Delayed Discovery Rule in California
What is Delayed Discovery Rule?
California's delayed discovery rule states that the statute of limitations does not run until the claimant discovers the injury or loss forming the basis of their claim. When a wrongful act gives rise to a suit, the statute of limitations begins to run.
Personal injury claims in California generally have a two-year statute of limitations. This two-year period is the limit within which a plaintiff can file a lawsuit. The failure to do so generally bars a party from bringing a claim.
Depending on the nature of the claim, the applicable statute of limitations may differ. Medical malpractice and legal malpractice cases have a statute of limitations of one year, while personal injury cases have a two-year statute of limitations.

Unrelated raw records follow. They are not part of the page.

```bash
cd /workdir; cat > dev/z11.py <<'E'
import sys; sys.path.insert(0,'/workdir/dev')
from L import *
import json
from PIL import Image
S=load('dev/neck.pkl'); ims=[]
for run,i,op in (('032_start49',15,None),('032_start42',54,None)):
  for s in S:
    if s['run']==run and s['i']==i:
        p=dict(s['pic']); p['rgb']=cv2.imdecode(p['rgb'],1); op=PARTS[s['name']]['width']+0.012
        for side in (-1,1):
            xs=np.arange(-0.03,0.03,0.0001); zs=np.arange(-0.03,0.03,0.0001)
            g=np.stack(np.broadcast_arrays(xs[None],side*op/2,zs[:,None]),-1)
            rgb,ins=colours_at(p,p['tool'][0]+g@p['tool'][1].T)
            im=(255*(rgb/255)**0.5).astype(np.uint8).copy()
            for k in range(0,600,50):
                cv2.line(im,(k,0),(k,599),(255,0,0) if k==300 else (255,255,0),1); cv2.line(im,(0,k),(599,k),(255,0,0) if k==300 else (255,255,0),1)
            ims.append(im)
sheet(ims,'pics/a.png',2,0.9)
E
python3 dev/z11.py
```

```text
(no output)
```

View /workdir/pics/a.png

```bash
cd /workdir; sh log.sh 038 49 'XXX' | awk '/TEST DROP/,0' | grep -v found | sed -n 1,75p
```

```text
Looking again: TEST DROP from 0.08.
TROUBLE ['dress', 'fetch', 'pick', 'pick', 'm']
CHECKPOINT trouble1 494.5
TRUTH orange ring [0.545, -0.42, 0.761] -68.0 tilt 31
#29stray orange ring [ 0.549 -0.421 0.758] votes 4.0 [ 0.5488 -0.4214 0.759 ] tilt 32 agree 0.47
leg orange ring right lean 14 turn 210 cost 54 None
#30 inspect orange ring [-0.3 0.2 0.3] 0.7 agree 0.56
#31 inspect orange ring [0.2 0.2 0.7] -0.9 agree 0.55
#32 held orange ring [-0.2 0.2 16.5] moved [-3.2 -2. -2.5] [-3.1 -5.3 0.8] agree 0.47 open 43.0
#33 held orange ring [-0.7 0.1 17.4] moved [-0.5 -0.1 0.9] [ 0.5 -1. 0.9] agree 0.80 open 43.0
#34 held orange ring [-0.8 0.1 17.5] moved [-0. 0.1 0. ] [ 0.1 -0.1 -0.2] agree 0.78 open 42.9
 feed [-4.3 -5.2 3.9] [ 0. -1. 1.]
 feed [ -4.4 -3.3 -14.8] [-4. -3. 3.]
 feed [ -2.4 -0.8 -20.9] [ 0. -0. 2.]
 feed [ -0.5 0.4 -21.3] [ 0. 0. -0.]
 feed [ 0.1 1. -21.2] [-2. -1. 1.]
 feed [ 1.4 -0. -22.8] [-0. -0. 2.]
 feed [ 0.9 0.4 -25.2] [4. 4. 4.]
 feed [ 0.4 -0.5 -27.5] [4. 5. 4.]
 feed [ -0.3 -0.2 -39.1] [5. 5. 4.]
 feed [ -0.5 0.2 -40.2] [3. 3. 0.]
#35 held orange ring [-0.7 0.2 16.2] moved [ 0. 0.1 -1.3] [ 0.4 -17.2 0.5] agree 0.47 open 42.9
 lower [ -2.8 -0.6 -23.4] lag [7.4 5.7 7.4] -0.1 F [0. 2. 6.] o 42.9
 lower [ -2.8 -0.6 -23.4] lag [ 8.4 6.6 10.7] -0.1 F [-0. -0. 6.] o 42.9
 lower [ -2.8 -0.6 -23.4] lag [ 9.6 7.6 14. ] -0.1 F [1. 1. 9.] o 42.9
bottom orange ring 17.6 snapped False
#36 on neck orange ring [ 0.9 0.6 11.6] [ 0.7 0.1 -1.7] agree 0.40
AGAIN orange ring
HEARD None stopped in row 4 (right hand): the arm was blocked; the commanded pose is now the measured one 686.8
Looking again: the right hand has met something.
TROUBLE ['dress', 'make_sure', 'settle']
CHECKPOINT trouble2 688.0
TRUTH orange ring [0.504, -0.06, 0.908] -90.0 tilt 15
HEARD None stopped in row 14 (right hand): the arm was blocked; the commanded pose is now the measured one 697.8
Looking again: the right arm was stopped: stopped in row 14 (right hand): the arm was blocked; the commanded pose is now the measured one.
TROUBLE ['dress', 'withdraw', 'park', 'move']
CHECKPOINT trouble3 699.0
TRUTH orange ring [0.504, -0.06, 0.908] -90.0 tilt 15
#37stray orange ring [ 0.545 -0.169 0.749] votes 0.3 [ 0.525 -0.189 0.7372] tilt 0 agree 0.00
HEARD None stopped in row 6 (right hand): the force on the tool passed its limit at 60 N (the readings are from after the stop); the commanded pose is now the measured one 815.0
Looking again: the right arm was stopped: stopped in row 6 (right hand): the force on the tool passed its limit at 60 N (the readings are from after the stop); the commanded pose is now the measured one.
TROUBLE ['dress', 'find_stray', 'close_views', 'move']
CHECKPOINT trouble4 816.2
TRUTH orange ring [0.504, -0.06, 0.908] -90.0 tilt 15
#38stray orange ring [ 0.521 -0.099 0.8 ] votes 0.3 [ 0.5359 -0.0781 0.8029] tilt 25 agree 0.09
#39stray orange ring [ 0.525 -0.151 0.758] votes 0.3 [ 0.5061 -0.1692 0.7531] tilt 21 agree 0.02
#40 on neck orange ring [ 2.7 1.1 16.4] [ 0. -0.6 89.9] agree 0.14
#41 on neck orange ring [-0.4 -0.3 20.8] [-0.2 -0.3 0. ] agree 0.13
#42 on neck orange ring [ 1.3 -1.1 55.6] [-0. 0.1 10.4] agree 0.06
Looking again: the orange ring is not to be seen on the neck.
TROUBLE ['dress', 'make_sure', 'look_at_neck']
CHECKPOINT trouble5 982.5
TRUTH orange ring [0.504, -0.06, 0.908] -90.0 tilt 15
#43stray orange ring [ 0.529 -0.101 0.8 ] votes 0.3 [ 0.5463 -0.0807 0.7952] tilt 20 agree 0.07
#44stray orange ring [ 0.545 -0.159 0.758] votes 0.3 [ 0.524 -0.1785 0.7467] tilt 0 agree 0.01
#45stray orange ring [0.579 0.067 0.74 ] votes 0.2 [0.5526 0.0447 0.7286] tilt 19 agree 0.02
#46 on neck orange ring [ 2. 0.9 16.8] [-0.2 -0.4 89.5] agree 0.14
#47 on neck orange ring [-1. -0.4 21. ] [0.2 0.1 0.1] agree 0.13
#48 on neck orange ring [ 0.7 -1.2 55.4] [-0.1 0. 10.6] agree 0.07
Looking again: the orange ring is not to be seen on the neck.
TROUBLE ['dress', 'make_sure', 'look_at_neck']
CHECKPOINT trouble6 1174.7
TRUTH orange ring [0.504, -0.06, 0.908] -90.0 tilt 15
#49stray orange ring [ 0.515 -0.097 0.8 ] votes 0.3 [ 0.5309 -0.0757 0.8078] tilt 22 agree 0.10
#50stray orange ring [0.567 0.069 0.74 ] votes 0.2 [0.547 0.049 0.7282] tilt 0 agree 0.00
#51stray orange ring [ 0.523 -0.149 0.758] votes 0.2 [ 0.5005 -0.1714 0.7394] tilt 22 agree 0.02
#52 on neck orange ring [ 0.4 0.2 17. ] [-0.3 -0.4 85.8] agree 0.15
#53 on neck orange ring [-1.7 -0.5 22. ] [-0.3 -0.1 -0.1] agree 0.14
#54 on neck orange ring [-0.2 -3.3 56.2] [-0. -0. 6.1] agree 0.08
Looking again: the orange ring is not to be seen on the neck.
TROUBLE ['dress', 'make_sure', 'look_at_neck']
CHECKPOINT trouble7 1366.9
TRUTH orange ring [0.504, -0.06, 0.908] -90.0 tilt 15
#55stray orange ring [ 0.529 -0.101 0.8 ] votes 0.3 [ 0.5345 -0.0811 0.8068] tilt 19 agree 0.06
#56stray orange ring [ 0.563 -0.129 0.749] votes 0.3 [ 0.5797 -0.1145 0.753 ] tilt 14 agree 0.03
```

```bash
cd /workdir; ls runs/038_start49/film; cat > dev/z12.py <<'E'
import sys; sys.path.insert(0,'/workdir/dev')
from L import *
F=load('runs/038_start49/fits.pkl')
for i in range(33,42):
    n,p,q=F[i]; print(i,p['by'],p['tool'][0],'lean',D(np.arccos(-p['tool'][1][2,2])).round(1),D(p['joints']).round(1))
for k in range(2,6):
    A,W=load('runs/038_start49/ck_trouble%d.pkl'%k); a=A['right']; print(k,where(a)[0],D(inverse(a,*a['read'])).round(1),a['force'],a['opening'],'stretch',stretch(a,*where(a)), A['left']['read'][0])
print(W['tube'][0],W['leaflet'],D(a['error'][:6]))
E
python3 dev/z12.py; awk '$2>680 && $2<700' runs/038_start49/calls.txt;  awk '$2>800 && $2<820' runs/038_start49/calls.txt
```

Generally, a limitations period may be tolled or suspended for a period of time, such as when the defendant is a minor, a minor under the age of 18, or when the defendant is out of state. In a sense, the discovery rule is an equitable tolling rule.
Statute of Limitations
Statutory limitations in California refer to the period of time by which a person must file a lawsuit or civil claim. A plaintiff cannot file a claim or sue for compensatory damages once the limitations period expires, according to state law.
California personal injury cases generally have a two-year statute of limitations from the date of the injury. Injury or tort cases involving automobile accidents, negligent causes of accidents, dog bites, slip and fall accidents, and products liability claims are subject to a two-year waiting period.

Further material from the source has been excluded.